Сколько бы ни продолжалось низвержение, всем присутствующим кажется, что длилось оно целую вечность. И тем не менее помочь не успели! Не поддержали, не уберегли, не ухватили гибнущего хоть за край одежды…
Наконец распростертое тело перед учительским столом окончательно затихает.
Учительница зажимает руками рот, видимо, чтобы не дать прорваться леденящему кровь крику ужаса.
– Филипп! Филя! Ох, ужас-то какой! Девочки, сбегайте в медпункт! – обретает она наконец дар речи.
– Не надо, – слабо доносится со стороны ножки учительского стула. – Я, кажется, жив…
– Но у тебя явно сотрясение мозга! – склоняется к поверженному судьбой Филе учительница.
– Я отдышусь и встану, – обещает примерный ученик. – Мне бы чуть-чуть сейчас полежать. Можно? Я потом отвечу.
– Да ты в себя сначала приди! – радуется педагог тому, что ребенок может говорить.
Это уже много при таком-то падении.
– Наталья Николаевна! – через силу, героически просит Филя. – Вы ведите урок, пожалуйста, очень вас прошу. Я чуть-чуть тут в себя приду.
– Лежи, лежи, не вставай, конечно, – соглашается ошеломленная учительница, забыв о намерении провести опрос.
Она тихонечко, чтобы не помешать Филе приходить в себя, объясняет новый материал, иногда скашивая глаза на вытянувшегося со скрещенными на груди руками ученика. Взгляд ее длится доли секунды, и этого хватает, чтоб вновь и вновь приходить в ужас от того, что могло бы быть – ведь могло бы быть – гораздо хуже!
В конце урока благодарные одноклассники бережно поднимают своего спасителя, хорошо отдохнувшего на полу у первой парты.
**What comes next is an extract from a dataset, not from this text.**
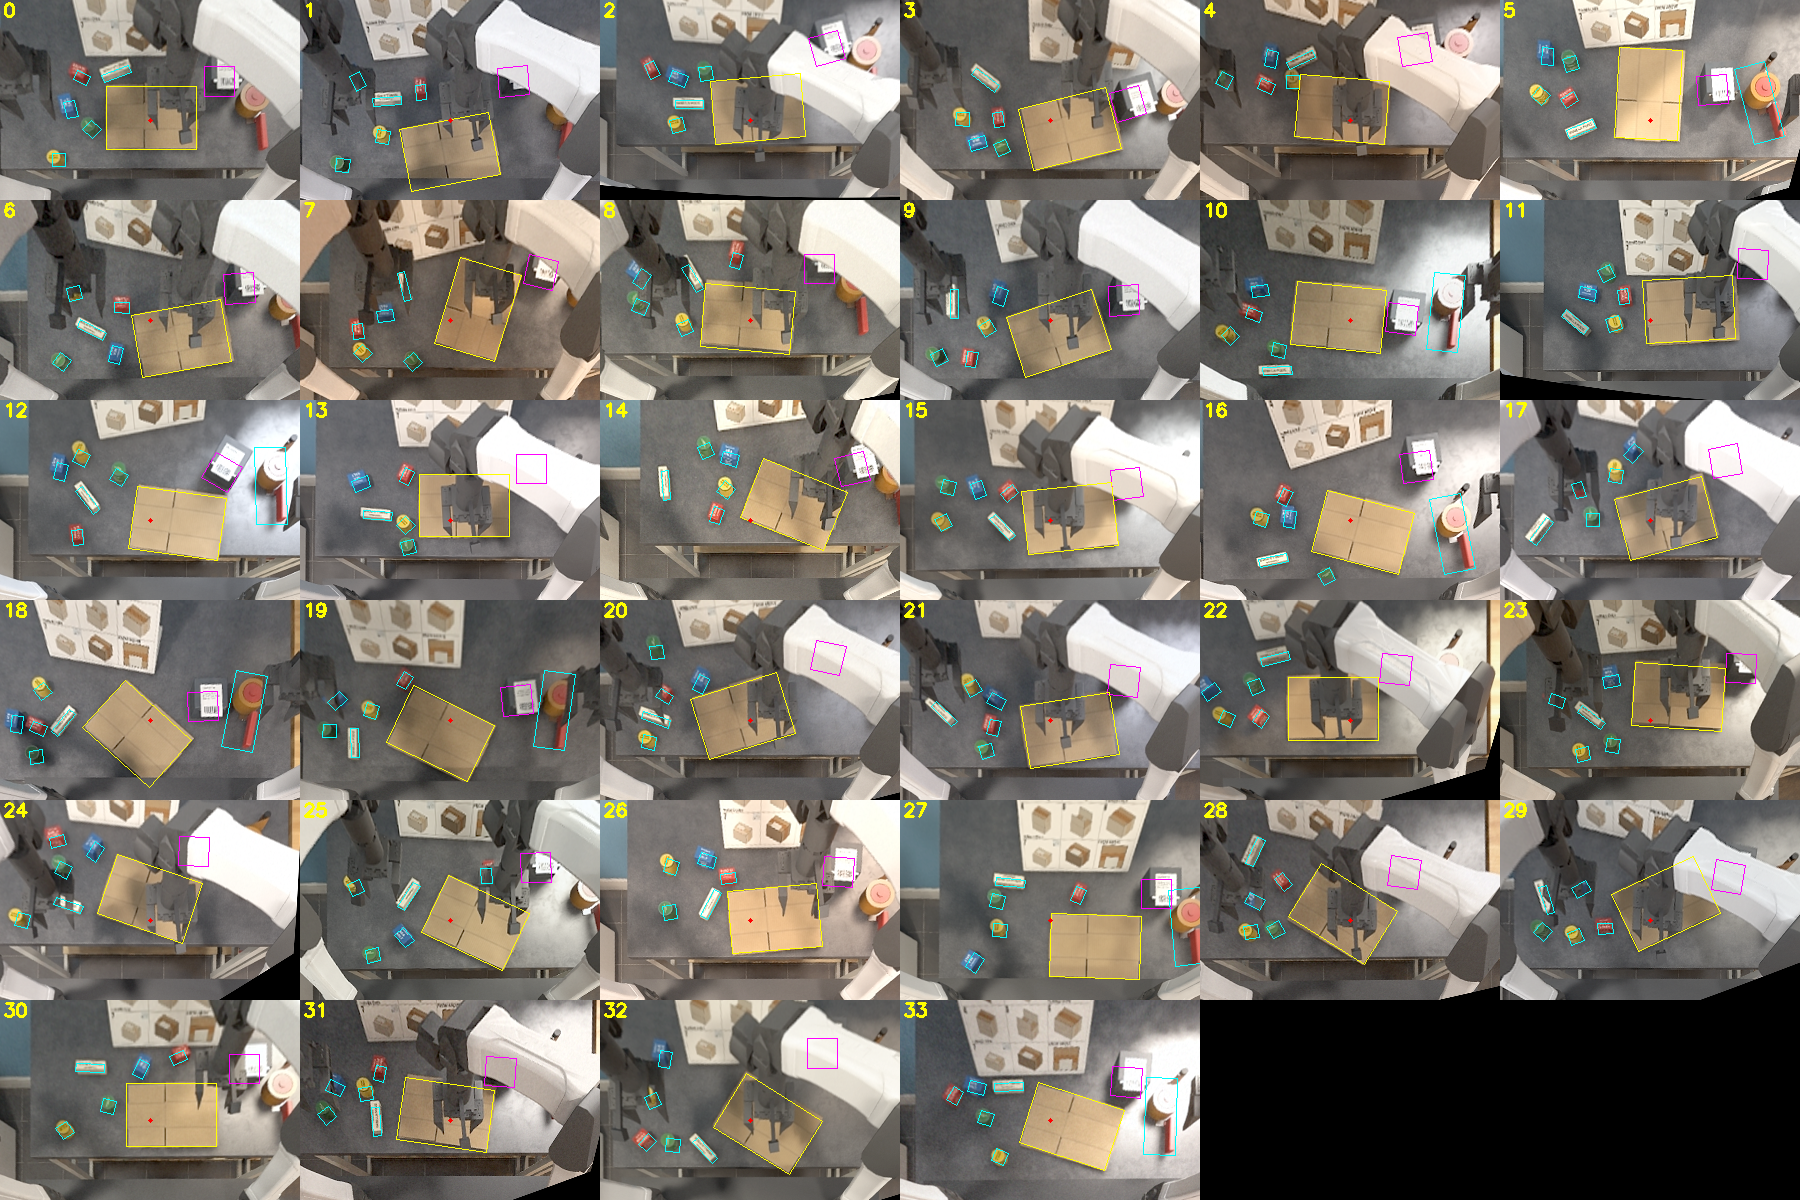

И все вполне счастливы: и учительница, что обошлось, ученик здоров; и ученики, опять же – что обошлось, никого так и не спросили.
А вот еще маленькая радость.
Как ошеломить математичку, если она железная и несгибаемая, все подставы и розыгрыши знает назубок и ничто не может ее сбить с намеченного курса, отвлечь от цели? И отношения портить с ней – себе дороже.
– Спорим, что у тебя не получится? – предлагают задорные ученики выпускного класса, уверенные, что уж с Кларой Константиновной Филя не справится никоим образом.
– Я попробую, – задумчиво отвечает изобретатель.
Начинается урок. Клара пытливо оглядывает класс.
– Ну, кто нам докажет теорему?
Филя решительно тянет руку. Один-одинешенек тянет. Среди затаившего дыхание класса.
– Неужели только один смельчак нашелся? Маловато… – грозно тянет Клара, но все же сдается. – Ладно, иди, посмотрим, как у тебя получится.
Филя выходит к доске.
Берет в руки мел.
Начинает старательно стучать им о доску: и вправду что-то там наковыривает, формулы выводит.
Неужели так ничего и не придумал? Неужели просто напишет доказательство, и все? Люди разочарованно переглядываются.
Пишет и пишет. И – никаких.
Клара стоит как гранитный монумент, руки на груди скрестила, вглядывается в доказательство, суровая и неприступная.
И вдруг! О чудо!
– Подожди, мальчик! Не пиши! – восклицает математичка.
Неужели началось?
– Покажи, дай руку! Что это? – восклицает с неподдельным ужасом опытный педагог.
Тридцать голов тянутся разглядеть, что же это такое так изумило непробиваемую Клару.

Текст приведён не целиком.